NEW DELHI: After IPS officer Abdur Rahman’s resignation, two Urdu writers on Thursday announced that they will return their awards as a mark of protest against the Citizenship (Amendment) Bill.
Senior Urdu journalist and writer Shirin Dalvi had received the award in 2011 from Maharashtra State Urdu Sahitya Akademi for her journalistic and literary works.
CAB- ‘divisive & discriminatory’
Condemning the Bill in a statement posted online by journalist and activist Mahtab Alam, the 47-year-old Mumbai-based Urdu journalist said:
“I am saddened and shocked with the news the BJP led govt had passed CAB, an attack on our Constitution and secularism and in protest against this inhuman law I am announcing that I would return State Sahitya Academy Award given to me on my Literary Contributions in the year 2011. The CAB (Citizens Amendment Bill) is divisive and discriminatory. I am returning this award to join the voices of my community and to people fighting for secularism and democracy. We all have to stand firm to protect our Constitution and Ganga Jamuna Tahzib,” her statement was posted by journalist and activist Mahtab Alam.
Life of Dalvi has been changed ever since her Mumbai edition of Lucknow-based Urdu newspaper Avadhnama reproduced the blasphemous image by the French satirical magazine Charlie Hebdo in 2015.
Can’t do much
67 year-old writer-translator Yaqoob Yawar also return his Uttar Pradesh State Urdu Akademi Award he received.
Professor Yawar, the former head of the Urdu department at Banaras Hindu University said he would also return the ‘Life Time Achievement Award for Translation‘ along with Rs 1 lakh-cash prize.
Professor Yawar said to have been scared watching the parliamentary debate and was saddened by the passing of the CAB.
“Since I am old and can’t do much in terms of physical protest, I have decided to return the award in protest,” he told The Wire.
A “civil disobedience” move
Earlier on Wednesday, senior IPS officer Abdur Rahman quit from his service, ostensibly in protest against the Citizens (Amendment) Bill.
In his statement posted online, the 1999 batch IPS officer said that as a “civil disobedience” move, he decided to quit the police service and has stopped official duties from Thursday.

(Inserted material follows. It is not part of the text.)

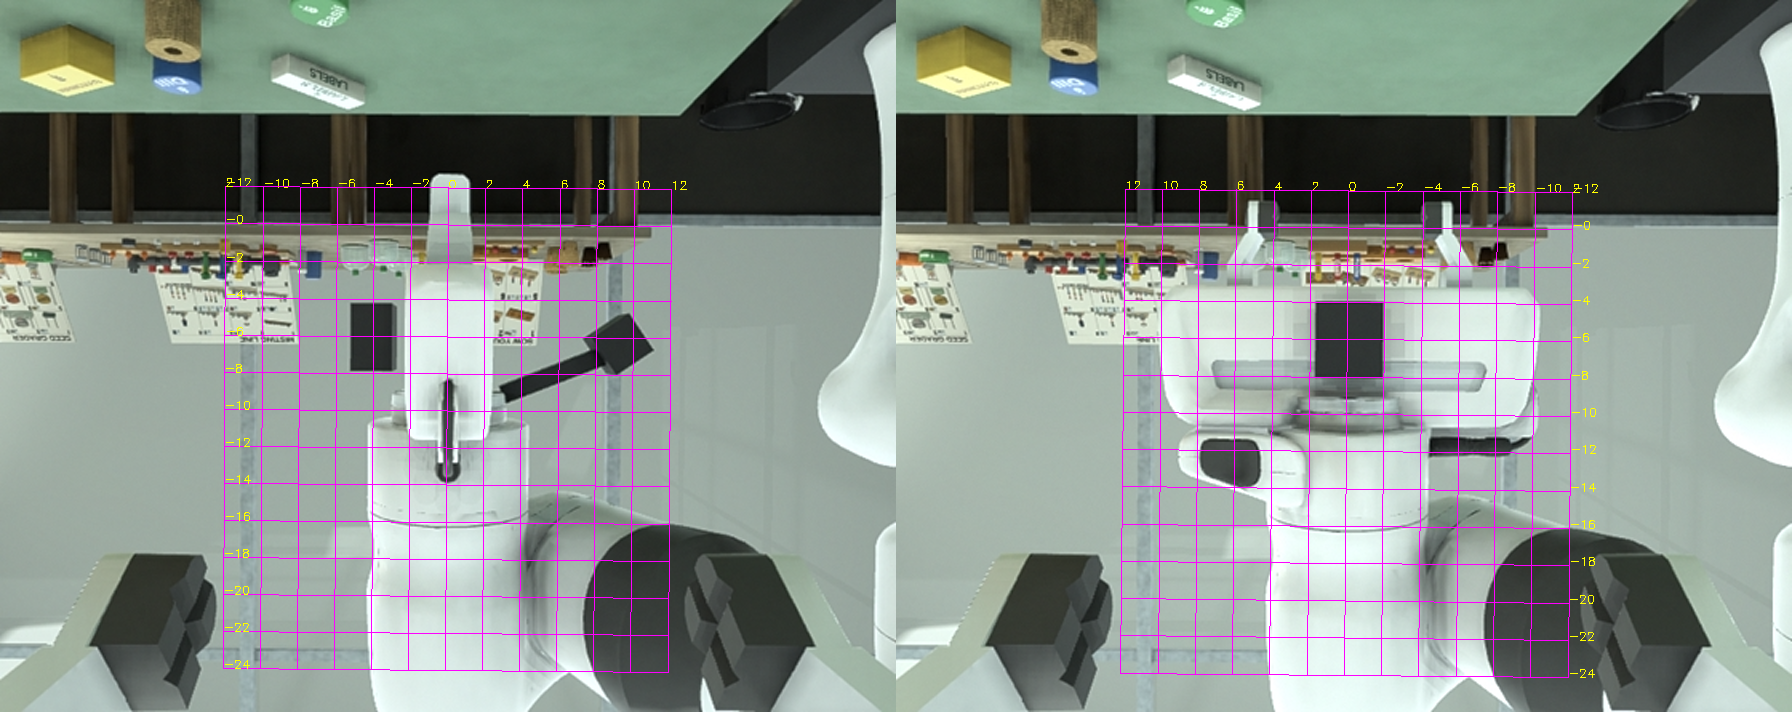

The IG rank officer had appealed to all those belonging to the poor and deprived sections to oppose the Bill in a democratic manner as it would harm them the most, and also called upon the tolerant, secular and justice-loving Hindus to oppose the Bill, besides urging activists to challenge it in the court of law.
The Citizenship (Amendment) Bill passed in the Lok Sabha on the intervening night of 9-10 December saw 125 MPs voting in its favour and 99 against it.